Her work analysed the discourses surrounding the invisibilisation and the romanticisation of Lebanon's bus network. It brought to light the active delegitimisation that permeates the perception of some informal practices, while other elite informalities are acknowledged and coopted by some planners and dwellers.
Based on a survey conducted via the messaging app WhatApp with over 1000 individuals, who shared their stories and insights on topics including their needs, fears, social relationships, as well as their views on humanitarian assistance and development. Dr Ullrich’s paper zoomed in on WhatsApp messages concerning public space and services, interrogating how ideas of belonging, vulnerability and otherness are expressed in Lebanese and Syrian discourses. The paper also situated the survey in the broader context of global knowledge production:
“In their messages, our respondents not only questioned the development framework in which the survey was embedded, but also the survey itself – its questions, its assumptions and purposes. They challenged a power-knowledge system that obscures their marginalization and exclusion through knowledge claims.”
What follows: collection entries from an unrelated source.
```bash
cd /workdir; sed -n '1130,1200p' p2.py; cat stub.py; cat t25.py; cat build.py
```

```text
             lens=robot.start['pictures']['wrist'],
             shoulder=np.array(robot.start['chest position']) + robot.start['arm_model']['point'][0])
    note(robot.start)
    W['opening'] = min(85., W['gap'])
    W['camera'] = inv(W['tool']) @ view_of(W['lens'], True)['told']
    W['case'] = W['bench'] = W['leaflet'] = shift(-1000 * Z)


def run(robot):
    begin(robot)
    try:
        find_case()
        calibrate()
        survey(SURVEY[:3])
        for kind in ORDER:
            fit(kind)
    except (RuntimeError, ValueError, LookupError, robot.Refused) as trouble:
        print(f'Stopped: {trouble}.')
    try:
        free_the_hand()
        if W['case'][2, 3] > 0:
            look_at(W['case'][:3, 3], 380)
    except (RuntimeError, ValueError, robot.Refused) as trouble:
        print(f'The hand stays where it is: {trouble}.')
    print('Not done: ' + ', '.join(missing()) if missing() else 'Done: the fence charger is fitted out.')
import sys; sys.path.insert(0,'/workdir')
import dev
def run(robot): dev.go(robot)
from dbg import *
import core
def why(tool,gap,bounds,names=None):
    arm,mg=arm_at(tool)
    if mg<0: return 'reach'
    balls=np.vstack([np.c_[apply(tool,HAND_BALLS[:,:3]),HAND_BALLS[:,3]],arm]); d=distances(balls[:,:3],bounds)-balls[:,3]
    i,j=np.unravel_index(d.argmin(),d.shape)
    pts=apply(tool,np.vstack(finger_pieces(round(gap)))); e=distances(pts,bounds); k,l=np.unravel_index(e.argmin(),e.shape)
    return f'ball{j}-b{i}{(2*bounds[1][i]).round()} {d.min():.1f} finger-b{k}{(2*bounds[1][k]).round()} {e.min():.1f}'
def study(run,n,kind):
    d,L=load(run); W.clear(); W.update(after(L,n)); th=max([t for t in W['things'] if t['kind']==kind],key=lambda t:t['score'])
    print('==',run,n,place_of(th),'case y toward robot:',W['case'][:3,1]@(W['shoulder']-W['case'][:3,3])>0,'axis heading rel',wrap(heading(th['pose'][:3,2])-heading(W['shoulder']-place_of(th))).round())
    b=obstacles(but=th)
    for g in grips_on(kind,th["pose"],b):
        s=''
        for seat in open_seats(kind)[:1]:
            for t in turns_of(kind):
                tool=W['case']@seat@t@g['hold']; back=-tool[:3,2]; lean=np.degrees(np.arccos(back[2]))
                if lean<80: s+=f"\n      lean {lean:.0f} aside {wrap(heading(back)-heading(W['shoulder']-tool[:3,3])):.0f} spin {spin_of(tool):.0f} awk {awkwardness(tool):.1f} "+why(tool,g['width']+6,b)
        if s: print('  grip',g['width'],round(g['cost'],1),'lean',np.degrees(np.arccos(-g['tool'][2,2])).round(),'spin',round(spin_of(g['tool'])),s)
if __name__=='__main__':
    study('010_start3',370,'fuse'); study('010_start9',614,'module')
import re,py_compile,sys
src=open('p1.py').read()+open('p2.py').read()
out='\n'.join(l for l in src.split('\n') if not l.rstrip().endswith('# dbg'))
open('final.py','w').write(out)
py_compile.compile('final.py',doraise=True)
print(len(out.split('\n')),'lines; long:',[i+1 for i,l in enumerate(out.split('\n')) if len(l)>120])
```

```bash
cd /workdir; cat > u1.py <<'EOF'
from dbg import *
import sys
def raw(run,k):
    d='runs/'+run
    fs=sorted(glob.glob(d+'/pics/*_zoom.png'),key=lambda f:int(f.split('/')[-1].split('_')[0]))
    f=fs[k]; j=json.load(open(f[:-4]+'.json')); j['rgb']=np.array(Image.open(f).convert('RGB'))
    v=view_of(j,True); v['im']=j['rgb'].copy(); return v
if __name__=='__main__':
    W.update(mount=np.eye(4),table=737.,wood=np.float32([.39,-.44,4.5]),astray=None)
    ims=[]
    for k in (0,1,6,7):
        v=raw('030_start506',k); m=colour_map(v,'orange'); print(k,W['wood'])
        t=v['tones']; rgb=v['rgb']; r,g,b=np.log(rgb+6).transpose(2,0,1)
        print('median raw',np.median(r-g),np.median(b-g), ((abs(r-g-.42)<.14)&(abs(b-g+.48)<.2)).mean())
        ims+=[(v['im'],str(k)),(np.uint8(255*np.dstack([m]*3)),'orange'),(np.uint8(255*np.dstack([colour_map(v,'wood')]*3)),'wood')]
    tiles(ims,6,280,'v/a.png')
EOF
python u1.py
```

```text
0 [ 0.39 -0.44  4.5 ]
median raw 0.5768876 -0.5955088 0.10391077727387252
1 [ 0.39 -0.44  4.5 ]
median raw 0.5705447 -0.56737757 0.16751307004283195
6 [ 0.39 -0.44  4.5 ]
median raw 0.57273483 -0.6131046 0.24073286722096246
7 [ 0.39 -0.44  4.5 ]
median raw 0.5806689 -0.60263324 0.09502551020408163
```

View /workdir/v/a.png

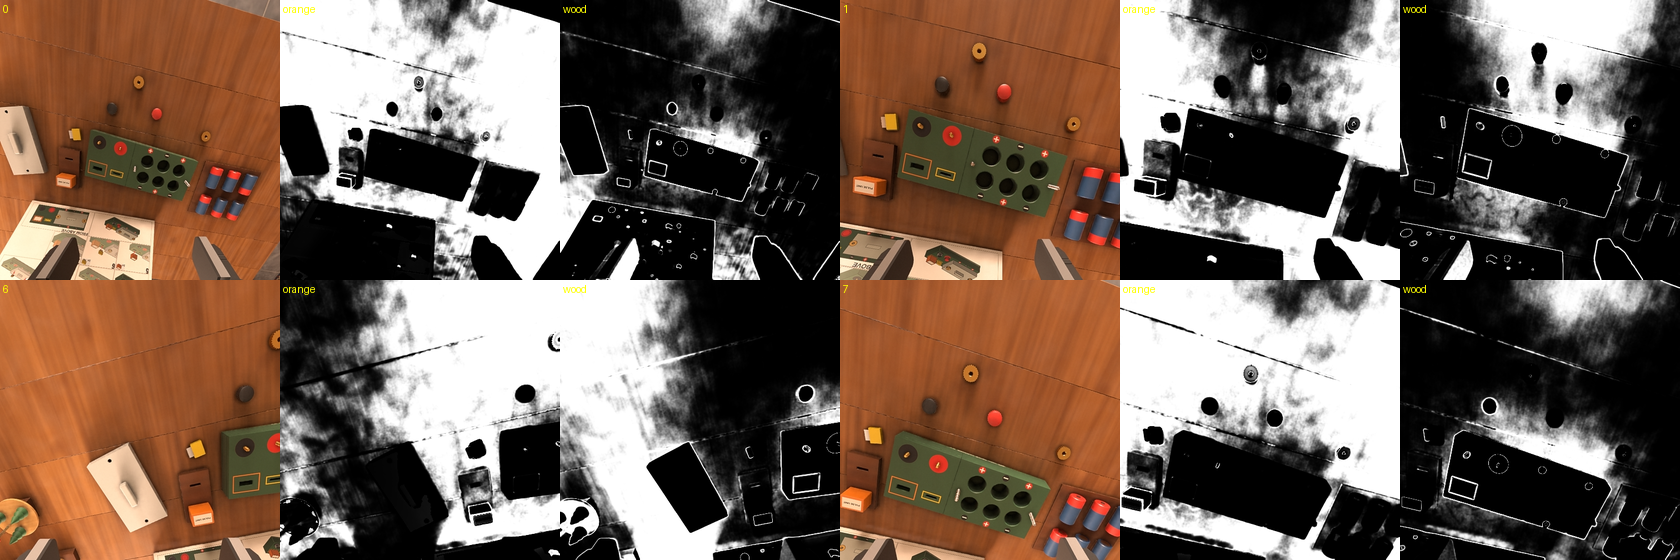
You can watch Leila Ullrich’s video abstract here. Learn more about the work in this UNDP report based on the survey.
PANEL 3 – NETWORKS AND CIRCULATIONS: WASTE, WATER, POWER
Dana Abi Ghanem (Teesside University) opened the final panel with her paper, Electricity, infrastructure and the vulnerability of Palestinian refugees in Lebanon: the story of Shatila Camp’s “electricity martyrs”. Her presentation documented the tragic deaths of refugees who volunteer to fix the camp’s lethal electricity wires, which dangerously weave through the spatial fabric of Shatila.
Watch Dr Abi Ghanem's video abstract to learn more about her work here.
Fadi Mansour then presented his work, Solid Waste Machine and Permeable Bodies: Toxicity, Capital and Vulnerability in the Lebanese Waste Crisis. Investigating the consequences of solid-waste mismanagement in Lebanon, his research work revealed the vulnerability of bodies entangled within an environment of increasing toxicity.
Watch Fadi Mansour's video abstract to learn more about his work.
Lyne Jabri from KU Leuven/Lil Medina Initiative gave the symposium’s final presentation with her paper, Water in Saida: crisis and infamous infrastructures. Through the experience of an urban-activist initiative working in Saida (Lebanon) and through a closer look at the condition of water in the city, her paper tries to understand the dynamic that links crisis with clientelism and destructive forms of urban development.
“It reveals that the biggest changes to the city occurr during times of crisis, often as a result of in-coming capital and financial aid. Any crisis sees the emergence of major infrastructural projects and urban plans that create significant economic and social transformations in the city – while often compromising much of what made Saida sustainable and self-sufficient.”
Her reflections on contemporary political-infrastructural issues in Saida were based on her personal experience as part of the Lil Madina Initiative since its inception in 2013.
Watch her video abstract here.
Professor Eric Verdeil from Sciences Po responded to the panel, commending the speakers for the depth with which they had examined the circulations – both human and non-human – facilitated by infrastructures.
UCL’s Nick Tyler, concluded the events from an engineering point of view by pointing out not-always-obvious role of scale in infrastructural interventions. “Since Bazalgette we’ve thought that big problems require massive-scale infrastructural solutions. But sometimes it is the tiniest physical tweaks that make a significant difference in people’s everyday lives.”